Objective: To describe the level of functionality of President’s Emergency Plan for AIDS Relief (PEPFAR)-supported HIV clinical services following the devastating earthquake that struck Haiti in January 2010.
Design: Available program-monitoring data from sites providing voluntary counseling and testing for HIV (VCT), antenatal care (ANC) and prevention of mother-to-child transmission (PMTCT) services, and antiretroviral treatment (ART) were described, comparing pre-earthquake and post-earthquake periods during October 2008 to May 2010.
Methods: Pre-earthquake HIV service baselines for VCT, PMTCT, and ART enrollment were defined as monthly mean total number of patients served over 15 months pre-earthquake. ART baseline was defined as total current patients by December 2009. Sites were categorized as high-earthquake or low-earthquake intensity based on location and instrumental shake intensity data.

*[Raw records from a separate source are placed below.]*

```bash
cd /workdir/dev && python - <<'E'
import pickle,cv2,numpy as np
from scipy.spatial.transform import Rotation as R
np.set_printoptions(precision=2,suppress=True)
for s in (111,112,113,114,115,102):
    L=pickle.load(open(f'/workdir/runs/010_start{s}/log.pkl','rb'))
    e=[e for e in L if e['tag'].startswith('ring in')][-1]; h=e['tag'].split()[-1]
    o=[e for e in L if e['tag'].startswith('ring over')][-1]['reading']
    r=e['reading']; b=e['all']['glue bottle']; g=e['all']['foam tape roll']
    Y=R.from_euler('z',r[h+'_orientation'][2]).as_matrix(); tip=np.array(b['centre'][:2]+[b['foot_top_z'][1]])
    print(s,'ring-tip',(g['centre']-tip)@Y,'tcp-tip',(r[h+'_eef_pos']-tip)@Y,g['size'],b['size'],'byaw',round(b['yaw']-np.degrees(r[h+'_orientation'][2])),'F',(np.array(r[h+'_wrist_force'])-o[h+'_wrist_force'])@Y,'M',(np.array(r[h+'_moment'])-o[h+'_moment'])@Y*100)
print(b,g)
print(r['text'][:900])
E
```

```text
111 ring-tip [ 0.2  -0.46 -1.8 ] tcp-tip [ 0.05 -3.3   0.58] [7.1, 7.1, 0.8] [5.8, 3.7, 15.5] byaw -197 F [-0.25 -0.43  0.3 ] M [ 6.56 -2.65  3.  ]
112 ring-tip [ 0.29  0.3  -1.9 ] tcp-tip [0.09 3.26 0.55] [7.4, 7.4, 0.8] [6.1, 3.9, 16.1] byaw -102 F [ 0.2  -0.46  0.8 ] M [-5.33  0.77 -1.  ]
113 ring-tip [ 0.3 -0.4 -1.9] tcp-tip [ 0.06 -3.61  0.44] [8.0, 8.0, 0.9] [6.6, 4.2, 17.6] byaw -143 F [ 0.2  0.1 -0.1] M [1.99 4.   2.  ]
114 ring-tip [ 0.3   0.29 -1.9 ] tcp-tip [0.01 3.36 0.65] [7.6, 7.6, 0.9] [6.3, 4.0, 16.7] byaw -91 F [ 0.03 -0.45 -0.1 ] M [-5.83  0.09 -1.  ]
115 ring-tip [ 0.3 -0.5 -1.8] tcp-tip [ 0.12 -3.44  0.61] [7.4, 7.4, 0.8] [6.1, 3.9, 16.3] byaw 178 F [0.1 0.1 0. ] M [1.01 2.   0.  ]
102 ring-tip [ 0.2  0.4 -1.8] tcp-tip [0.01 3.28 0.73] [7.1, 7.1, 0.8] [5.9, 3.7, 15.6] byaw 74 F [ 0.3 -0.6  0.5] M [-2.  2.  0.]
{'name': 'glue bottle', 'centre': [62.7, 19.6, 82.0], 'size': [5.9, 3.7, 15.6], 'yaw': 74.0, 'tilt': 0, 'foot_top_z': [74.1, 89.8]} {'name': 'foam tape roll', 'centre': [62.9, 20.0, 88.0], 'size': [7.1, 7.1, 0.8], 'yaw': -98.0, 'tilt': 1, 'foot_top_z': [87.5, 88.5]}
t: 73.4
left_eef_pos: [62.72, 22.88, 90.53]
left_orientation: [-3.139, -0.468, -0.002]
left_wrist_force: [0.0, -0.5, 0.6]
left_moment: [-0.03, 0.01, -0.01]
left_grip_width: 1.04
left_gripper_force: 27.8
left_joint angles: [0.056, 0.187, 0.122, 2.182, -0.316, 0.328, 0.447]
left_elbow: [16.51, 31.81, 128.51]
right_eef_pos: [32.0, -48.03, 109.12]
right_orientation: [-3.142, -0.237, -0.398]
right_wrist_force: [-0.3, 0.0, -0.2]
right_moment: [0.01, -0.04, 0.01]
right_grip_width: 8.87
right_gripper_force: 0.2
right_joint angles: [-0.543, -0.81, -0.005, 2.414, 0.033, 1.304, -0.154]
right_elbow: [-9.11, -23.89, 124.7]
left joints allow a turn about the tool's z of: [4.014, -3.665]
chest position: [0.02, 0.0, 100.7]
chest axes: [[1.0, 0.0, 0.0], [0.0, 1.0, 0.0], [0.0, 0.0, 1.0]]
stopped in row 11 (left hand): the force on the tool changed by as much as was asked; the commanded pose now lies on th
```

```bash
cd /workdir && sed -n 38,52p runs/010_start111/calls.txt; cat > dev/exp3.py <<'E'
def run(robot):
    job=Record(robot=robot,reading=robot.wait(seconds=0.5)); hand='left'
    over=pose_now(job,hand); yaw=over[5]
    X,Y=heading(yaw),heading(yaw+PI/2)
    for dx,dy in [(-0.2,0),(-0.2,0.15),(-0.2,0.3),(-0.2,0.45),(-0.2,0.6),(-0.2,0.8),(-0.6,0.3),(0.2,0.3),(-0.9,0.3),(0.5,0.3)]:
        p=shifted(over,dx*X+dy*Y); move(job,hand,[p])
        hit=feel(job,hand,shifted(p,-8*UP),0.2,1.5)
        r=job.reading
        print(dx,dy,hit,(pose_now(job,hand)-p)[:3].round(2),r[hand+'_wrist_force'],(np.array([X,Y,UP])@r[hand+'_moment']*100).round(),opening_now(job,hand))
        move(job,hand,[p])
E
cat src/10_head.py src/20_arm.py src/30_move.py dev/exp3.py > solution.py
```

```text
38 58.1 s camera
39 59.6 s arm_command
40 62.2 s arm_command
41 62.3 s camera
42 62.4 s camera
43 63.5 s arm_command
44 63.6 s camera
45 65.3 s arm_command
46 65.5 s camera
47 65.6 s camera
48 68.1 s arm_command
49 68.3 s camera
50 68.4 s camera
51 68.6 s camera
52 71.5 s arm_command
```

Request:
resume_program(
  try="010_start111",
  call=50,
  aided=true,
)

Results: Pre-earthquake mean monthly baselines were 41 087 (VCT), 11 909 (HIV testing at ANC sites), 648 (ART enrollment), and 296 (PMTCT enrollment); baseline total current patients on ART was 24 863. Service provision in January and May 2010, reported as percentage of baseline, was 43 and 78.7% (VCT), 50.8 and 88.7% (HIV testing at ANC), 46 and 81% (PMTCT), and 41 and 82.7% (ART enrollment), respectively. Current patients on ART decreased to 97% of baseline in April, rising to 103.9% by May; the initial decline was restricted to high-earthquake intensity areas.
Conclusion: Following the Haiti earthquake, there was a transient, marked decline in VCT and new ART patient enrollment, whereas follow-up of established ART patients remained impressively high. HIV treatment continuity should be reinforced in disaster preparedness and response strategies in HIV epidemic settings.